As distemper spreads among Kern County's dogs, officials push vaccination

·3 min read

Jan. 23—Alongside the coronavirus pandemic, a similar outbreak has occurred among Kern County's dog population.

Distemper — a highly contagious and often fatal virus — has surged both locally and across California since the shutdowns caused by COVID-19 mitigation measures began. Kern County is generally known as a place where distemper is prevalent, but some local experts say this outbreak is the worst it has been in several years.

"We did have an outbreak here about three or four years ago, but honestly it was nothing compared to the scale of what we're seeing now," said Dawn Romero, rescue coordinator for Unity K9 Express Rescue and Outreach. "I have never wanted to quit rescue so much as I have in the last six months and I'm pretty tough."

According to the American Veterinary Medical Association, distemper attacks the respiratory, gastrointestinal and nervous systems of puppies and dogs. It can mimic other respiratory infections, but when the disease infects the brain, dogs often have to be put down.

It can be devastating for local pet owners who can do little once a dog contracts the virus.

Linda Jones adopted a brown and black spotted Lab mix from Kern County Animal Services in October as a companion for her Scottish terrier, Daisy.

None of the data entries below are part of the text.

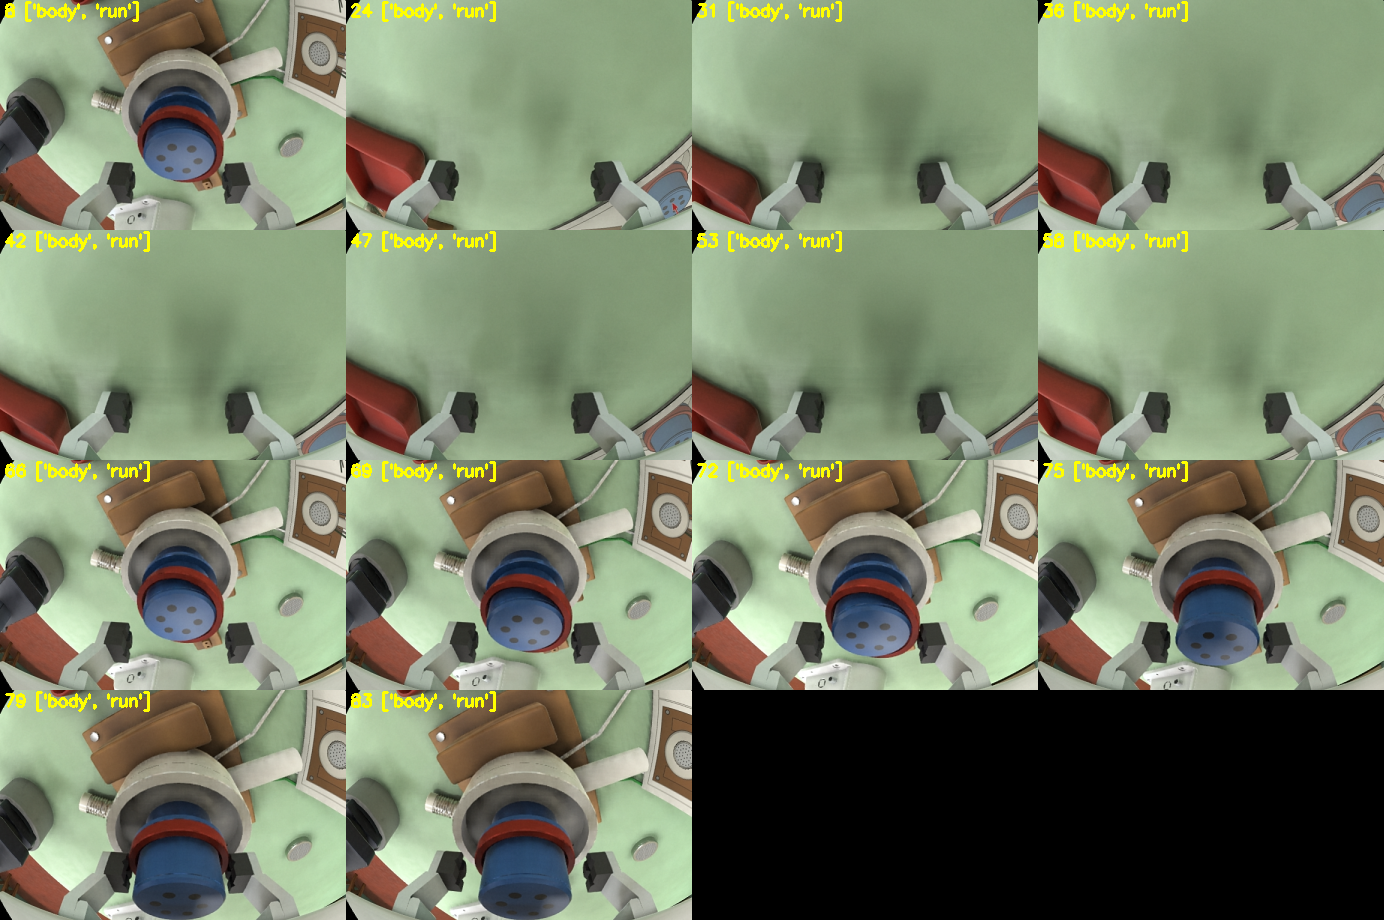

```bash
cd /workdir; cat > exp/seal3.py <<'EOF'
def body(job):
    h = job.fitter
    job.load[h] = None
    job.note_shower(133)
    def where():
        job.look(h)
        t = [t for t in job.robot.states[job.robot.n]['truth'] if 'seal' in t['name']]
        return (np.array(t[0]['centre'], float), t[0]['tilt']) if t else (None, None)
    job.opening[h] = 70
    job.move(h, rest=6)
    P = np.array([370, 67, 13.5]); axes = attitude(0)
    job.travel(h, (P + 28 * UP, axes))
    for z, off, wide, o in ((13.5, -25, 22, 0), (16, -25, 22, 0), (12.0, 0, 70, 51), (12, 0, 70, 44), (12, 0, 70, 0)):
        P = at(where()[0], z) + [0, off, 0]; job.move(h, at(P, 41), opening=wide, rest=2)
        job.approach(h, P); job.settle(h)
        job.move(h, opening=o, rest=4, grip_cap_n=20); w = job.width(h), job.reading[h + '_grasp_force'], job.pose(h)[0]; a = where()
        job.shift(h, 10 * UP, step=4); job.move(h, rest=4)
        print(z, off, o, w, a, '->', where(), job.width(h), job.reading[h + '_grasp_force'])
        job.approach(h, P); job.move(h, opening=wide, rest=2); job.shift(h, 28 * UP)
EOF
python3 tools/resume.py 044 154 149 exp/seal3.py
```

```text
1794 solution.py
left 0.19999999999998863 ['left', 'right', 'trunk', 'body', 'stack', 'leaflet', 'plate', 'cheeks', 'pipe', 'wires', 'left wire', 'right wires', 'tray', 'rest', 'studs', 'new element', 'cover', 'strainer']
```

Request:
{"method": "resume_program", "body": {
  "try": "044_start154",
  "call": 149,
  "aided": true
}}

She named the adopted dog Buddy, and initially both animals got along well.

But three days after adoption, Buddy started showing symptoms of distemper, which Jones believes he contracted while in the shelter. The dog was lethargic and had a fever. Eventually, Buddy stopped eating all but a few bites. When Jones contacted Animal Services, she said they informed her Buddy needed to be euthanized.

"I'm still very upset about it. He was a very exceptional dog," Jones said. "I've had two like that in my lifetime, but he was very exceptional, very sweet, very loving, playful, kind, smart."

Daisy was put at risk of contracting the disease, but she was protected because she was vaccinated against distemper.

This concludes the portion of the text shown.